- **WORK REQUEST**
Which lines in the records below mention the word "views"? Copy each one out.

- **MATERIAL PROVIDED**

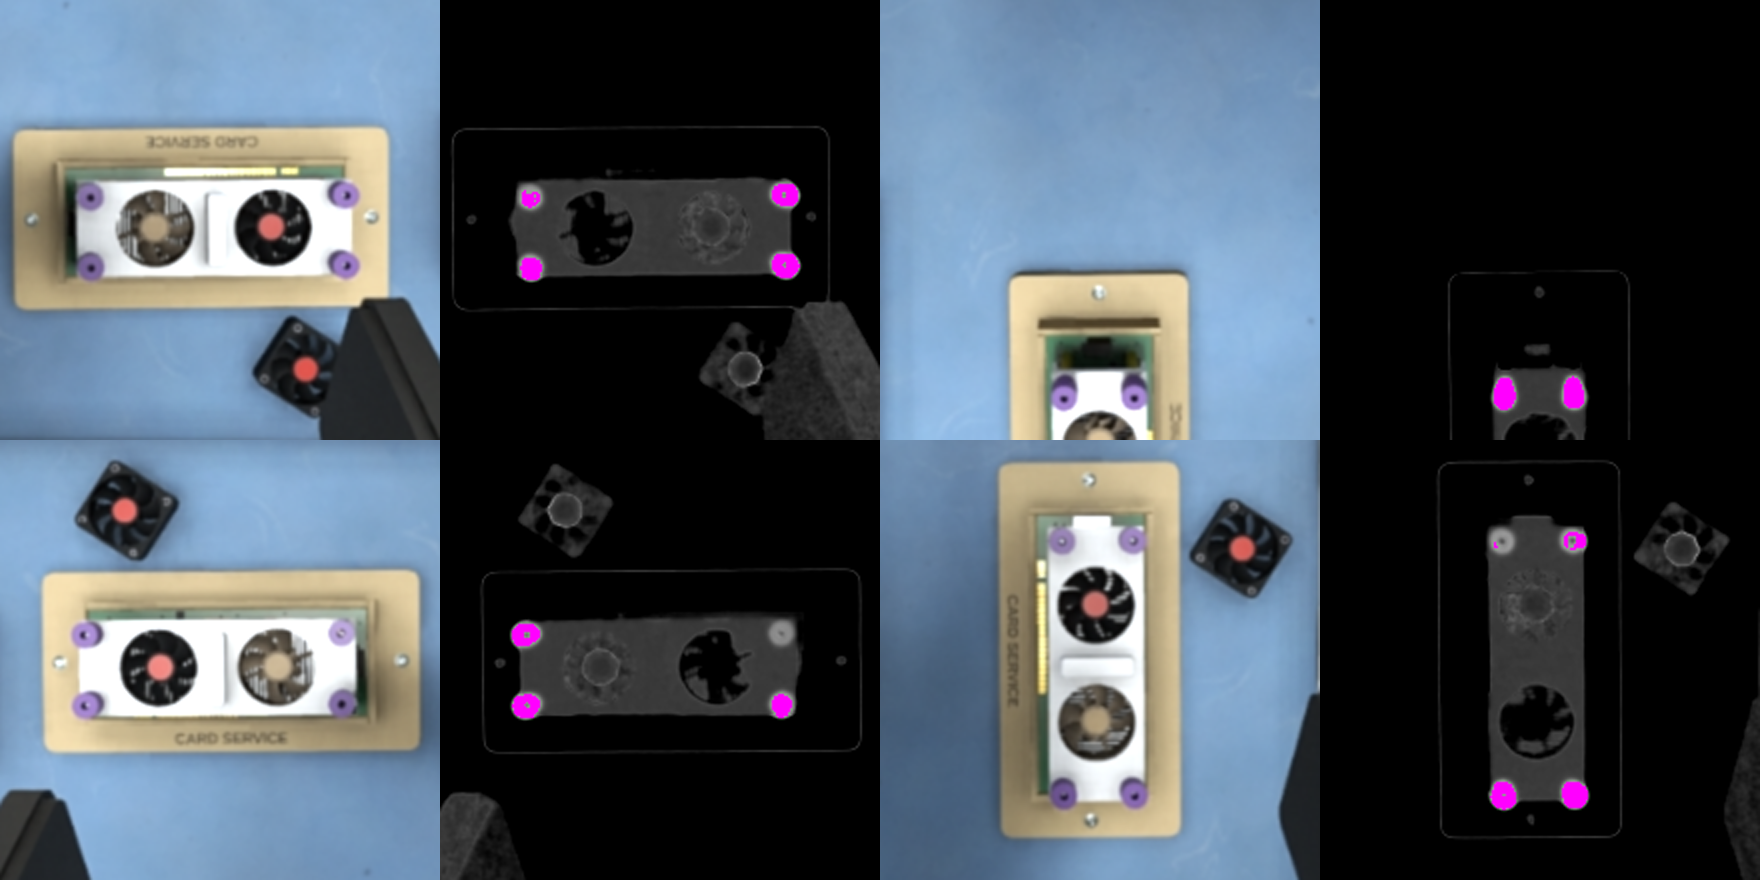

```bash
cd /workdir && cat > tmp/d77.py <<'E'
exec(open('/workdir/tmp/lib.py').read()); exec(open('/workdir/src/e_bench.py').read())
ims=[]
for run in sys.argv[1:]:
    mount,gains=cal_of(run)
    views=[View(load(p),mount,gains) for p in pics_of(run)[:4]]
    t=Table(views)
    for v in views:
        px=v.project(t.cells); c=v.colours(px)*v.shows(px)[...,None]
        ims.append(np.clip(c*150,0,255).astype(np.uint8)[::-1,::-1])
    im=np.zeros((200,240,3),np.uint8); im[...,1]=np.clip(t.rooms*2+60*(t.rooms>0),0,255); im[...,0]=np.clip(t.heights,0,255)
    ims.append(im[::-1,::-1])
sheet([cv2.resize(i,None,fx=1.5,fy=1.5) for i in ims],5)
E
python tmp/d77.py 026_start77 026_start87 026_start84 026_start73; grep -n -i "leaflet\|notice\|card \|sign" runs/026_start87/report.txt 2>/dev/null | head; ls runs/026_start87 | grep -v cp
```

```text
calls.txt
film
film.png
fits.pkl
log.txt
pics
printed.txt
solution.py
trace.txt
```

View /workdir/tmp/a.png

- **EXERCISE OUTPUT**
    views=[View(load(p),mount,gains) for p in pics_of(run)[:4]]
    t=Table(views)
    for v in views:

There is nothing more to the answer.